Mesocosm CO2 perturbaration studies: from organism to community level

The uptake of anthropogenic CO2 by the ocean and the corresponding increase in surface ocean CO2 concentrations have already caused a measurable decrease in seawater pH (Bindoff and Willebrand, 2007). Surface ocean acidification through this process will amplify as long as fossil fuel CO2 continues to enter the atmosphere and will transform the ocean to a new chemical state for tens of thousands of years (Caldeira and Wickett, 2003).
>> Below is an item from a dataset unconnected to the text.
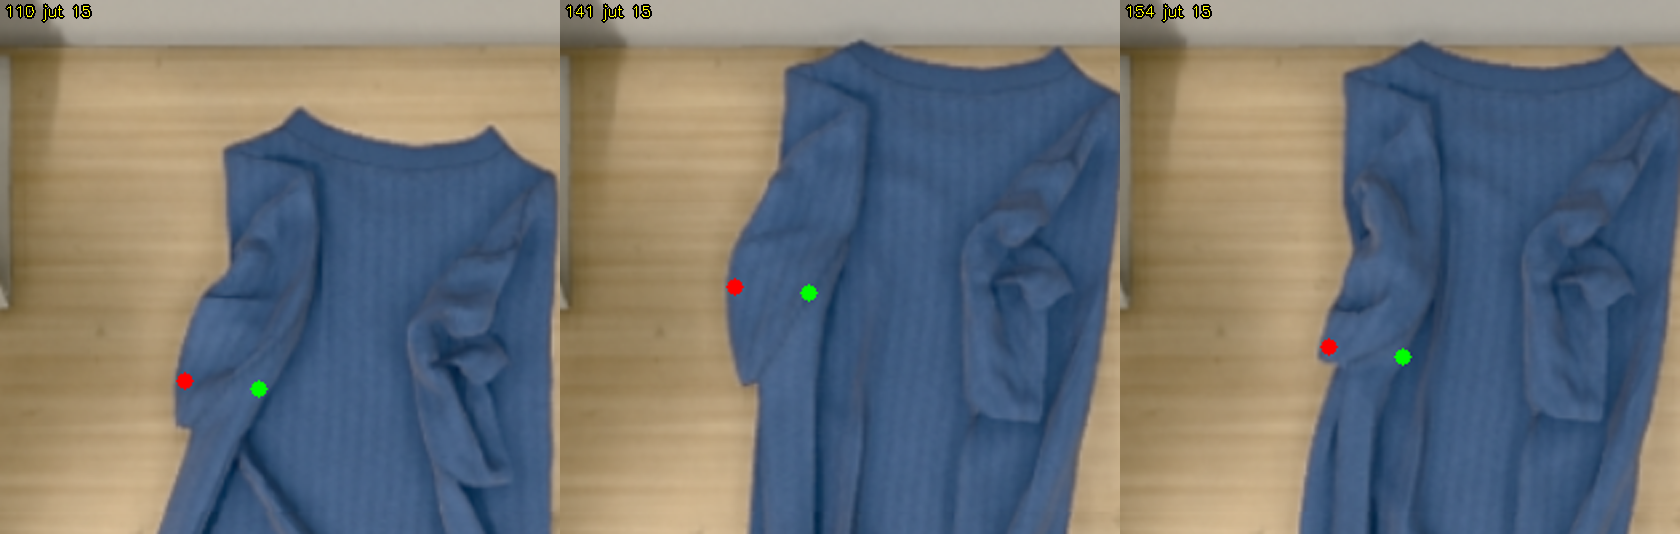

While the magnitude of these changes can be estimated with reasonable certainty for any given CO2 emissions scenario, our understanding of their biological consequences is in its infancy. Effects of seawater acidification at the organismal level have been demonstrated in single species experiments and small-scale incubations of mixed assemblages. Among these, studies on plankton organisms with CO2 perturbation ranges relevant to non-deliberate ocean acidification have primarily focussed on coccolithophores (Riebesell et al., 2000; Zondervan et al., 2001, 2002; Sciandra et al., 2003; Leonardos and Geider, 2005; Langer et al., 2006; Feng et al., 2008), diatoms (Burkhardt et al., 2001; Rost et al., 2003), dinoflagellates (Rost et al., 2006), the diazotrophic cyanobacterium Trichodesmium (Barcelos e Ramos et al., 2007; Hutchins et al., 2007), foraminifera (Bijma et al., 2002), copepods (Kurihara et al., 2004), and oyster larvae (Kurihara et al., 2007). These studies have shown both adverse effects, including those on calcium carbonate production in calcifying organisms, and stimulating effects, such as on carbon and nitrogen fixation rates of some of the photoautotrophic organisms. In incu- bation experiments using mixed phytoplankton assemblages a shift in species composition from Phaeocystis to diatom dominance was observed with increasing pCO2 (Tortell et al., 2002).